Welches ist der grösste Wandel, den Sie in Ihrem Berufsleben miterlebt haben?
Auf jeden Fall die Einführung der stationären Fallpauschalen 2012. Vorher gab es Tages- und Klinik-Pauschalen: Für alle stationären Fälle einer Klinik gab es die gleiche Pauschale plus Tagespauschale pro Aufenthaltstag. Dass es nun
gewichtete Fallpauschalen anhand von bestimmten Kriterien wie Hauptdiagnose, Nebendiagnosen und weiteren Faktoren gibt, veränderte das Spitalumfeld grundlegend. Einen weiteren grossen Impact hatte 2018 der Umzug ins neue Spitalgebäude und 2019 die Regelung «ambulant vor stationär».
Was gefällt Ihnen im LIMMI besonders gut?
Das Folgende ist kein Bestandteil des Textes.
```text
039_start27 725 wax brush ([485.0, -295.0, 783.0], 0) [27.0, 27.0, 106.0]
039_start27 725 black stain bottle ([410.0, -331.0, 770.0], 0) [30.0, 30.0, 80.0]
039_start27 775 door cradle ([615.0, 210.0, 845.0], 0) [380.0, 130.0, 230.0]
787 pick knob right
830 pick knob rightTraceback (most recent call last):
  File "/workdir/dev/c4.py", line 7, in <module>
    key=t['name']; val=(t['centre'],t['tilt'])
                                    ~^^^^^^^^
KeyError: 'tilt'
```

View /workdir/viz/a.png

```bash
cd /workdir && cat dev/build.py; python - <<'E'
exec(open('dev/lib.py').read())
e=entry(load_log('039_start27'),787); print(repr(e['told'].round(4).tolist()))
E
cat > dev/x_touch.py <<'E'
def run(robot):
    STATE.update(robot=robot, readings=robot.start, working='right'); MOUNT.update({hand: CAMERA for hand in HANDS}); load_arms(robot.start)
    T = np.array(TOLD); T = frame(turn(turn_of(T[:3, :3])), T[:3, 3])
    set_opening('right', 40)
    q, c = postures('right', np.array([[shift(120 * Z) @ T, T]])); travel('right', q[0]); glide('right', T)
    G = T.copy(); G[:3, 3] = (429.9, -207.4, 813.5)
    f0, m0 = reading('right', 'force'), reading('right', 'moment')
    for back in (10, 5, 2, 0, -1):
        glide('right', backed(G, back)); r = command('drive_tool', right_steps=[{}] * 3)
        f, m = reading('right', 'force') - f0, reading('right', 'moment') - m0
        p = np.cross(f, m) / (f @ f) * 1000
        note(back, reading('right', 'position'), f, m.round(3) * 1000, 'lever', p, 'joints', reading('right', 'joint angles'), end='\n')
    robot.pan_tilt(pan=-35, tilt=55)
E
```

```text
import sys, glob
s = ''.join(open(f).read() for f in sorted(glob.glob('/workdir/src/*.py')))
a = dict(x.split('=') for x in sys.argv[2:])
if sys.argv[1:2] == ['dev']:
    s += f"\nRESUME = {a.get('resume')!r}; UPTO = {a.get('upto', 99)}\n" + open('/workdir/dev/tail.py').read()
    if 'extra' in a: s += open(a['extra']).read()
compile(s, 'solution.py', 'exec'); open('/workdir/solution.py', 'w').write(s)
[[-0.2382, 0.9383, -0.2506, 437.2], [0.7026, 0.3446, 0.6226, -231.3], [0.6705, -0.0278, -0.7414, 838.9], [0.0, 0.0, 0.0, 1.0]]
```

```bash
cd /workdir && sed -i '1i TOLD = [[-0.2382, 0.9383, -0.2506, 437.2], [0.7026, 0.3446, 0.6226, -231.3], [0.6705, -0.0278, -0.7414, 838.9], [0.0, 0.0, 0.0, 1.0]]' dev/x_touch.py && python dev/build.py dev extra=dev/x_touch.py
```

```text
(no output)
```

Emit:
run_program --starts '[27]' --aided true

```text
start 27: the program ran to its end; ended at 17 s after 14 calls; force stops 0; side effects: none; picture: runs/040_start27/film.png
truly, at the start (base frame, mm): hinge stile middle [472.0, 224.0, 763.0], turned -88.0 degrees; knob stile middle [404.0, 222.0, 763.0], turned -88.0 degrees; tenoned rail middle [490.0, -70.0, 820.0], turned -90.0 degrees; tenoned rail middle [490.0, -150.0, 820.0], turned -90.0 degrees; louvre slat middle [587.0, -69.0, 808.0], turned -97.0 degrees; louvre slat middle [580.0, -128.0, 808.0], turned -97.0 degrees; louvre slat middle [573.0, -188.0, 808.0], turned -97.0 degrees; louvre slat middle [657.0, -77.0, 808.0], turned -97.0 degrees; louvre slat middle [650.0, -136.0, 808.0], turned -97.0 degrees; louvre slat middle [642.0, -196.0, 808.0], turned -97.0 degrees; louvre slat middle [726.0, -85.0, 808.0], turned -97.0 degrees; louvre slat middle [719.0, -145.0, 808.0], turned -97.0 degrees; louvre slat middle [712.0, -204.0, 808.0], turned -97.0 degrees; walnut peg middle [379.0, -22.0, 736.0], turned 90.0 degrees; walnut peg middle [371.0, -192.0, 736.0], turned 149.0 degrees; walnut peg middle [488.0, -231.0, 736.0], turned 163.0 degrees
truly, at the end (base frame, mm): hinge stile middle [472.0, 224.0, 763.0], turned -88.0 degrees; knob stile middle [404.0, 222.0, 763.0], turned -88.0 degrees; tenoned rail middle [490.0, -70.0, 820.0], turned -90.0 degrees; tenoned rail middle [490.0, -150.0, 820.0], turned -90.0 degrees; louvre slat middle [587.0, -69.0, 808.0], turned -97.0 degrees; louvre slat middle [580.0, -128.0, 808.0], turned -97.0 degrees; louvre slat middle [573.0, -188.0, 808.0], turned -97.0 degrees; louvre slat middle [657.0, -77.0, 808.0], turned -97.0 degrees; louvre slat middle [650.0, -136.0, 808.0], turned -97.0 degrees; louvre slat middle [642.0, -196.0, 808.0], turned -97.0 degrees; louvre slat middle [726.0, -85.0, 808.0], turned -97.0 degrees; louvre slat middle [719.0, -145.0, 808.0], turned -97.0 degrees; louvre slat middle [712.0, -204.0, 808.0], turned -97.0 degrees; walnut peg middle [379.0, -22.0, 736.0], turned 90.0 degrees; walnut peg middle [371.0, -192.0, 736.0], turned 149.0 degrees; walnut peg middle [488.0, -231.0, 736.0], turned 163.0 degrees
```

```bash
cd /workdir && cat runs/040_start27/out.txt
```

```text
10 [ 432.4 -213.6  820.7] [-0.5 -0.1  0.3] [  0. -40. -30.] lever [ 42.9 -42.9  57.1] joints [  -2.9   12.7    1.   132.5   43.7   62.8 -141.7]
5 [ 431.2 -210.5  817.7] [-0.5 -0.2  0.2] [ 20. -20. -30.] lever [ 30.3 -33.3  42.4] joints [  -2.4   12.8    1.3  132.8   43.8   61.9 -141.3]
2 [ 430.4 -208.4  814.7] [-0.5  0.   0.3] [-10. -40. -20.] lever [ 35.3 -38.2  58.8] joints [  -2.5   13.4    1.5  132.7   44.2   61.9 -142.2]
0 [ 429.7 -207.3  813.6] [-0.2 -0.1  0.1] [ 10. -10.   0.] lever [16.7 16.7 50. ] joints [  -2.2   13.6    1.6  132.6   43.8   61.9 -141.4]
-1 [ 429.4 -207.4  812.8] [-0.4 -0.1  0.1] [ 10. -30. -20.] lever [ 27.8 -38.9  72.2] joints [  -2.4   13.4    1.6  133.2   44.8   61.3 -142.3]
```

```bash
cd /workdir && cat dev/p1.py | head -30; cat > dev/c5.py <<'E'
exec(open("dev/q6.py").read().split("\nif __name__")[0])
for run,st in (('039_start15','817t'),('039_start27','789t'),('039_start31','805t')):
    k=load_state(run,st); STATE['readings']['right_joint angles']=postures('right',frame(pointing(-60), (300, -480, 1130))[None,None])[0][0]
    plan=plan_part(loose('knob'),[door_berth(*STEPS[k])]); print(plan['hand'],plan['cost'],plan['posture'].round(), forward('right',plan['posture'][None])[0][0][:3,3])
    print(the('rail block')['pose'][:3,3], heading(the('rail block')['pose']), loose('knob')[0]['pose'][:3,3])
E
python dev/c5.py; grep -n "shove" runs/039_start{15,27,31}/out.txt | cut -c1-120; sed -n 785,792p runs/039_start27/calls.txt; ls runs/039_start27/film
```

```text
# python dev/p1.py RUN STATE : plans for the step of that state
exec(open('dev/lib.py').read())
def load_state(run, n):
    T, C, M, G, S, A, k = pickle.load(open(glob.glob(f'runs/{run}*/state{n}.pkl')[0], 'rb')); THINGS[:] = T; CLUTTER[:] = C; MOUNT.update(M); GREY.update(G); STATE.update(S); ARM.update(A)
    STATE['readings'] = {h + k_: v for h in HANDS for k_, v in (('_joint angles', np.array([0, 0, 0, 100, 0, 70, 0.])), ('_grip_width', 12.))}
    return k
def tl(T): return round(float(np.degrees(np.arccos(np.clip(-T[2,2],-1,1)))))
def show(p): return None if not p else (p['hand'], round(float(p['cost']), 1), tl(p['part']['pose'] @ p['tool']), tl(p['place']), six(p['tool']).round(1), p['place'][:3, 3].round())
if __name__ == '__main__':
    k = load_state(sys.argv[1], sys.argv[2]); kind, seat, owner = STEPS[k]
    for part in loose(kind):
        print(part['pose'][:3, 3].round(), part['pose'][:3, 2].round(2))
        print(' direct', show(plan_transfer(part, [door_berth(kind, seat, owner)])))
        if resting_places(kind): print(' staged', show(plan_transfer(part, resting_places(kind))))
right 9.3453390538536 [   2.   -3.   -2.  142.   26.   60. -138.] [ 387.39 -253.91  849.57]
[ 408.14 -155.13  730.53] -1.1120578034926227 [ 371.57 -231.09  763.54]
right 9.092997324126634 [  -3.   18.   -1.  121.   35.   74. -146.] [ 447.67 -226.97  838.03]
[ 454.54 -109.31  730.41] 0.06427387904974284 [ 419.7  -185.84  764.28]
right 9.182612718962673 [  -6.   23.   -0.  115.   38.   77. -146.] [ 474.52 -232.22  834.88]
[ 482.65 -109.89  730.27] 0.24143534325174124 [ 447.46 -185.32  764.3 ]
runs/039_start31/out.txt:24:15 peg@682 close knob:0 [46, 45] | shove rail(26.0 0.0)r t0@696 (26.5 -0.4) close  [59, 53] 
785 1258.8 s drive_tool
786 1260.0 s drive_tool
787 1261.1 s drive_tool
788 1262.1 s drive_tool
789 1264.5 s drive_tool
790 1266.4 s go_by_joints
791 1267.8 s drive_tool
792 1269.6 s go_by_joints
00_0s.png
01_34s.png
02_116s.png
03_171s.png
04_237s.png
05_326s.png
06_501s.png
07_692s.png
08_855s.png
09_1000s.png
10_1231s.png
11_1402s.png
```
Für meinen Job hat es wirklich die ideale Grösse. Ich war zuerst in einem Spital mit damals rund 800 Betten, danach in einem Spital mit rund 50 Betten. Beides hatte seine Vor- und Nachteile. Im LIMMI kam alles wie perfekt zusammen. Einerseits werde ich hier als Mitarbeiter wirklich wahrgenommen und andererseits hat das LIMMI hinsichtlich Infrastruktur und Prozessen eine ideale Grösse, damit man tatsächlich mitwirken und dabei gleichzeitig den Überblick behalten kann.
«Das LIMMI hat hinsichtlich Infrastruktur und Prozessen eine ideale Grösse für mich.»
Was wünschen Sie dem LIMMI für die Zukunft?
Dass die Menschen, Mitarbeitenden, Abteilungen und Kliniken weiterhin so gut und gerne zusammenarbeiten. Und was wünschen Sie sich für Ihre Zukunft? Sie war schon immer wichtig, wird aber in meinem Alter noch etwas wichtiger: die Gesundheit. Mit ihr ist schon vieles möglich.
Herzlichen Dank und alles Gute, Herr Sigrist! Wir konnten in Ihrem umfangreichen Fachgebiet nur an der Oberfläche kratzen, es war jedoch auf jeden Fall sehr spannend.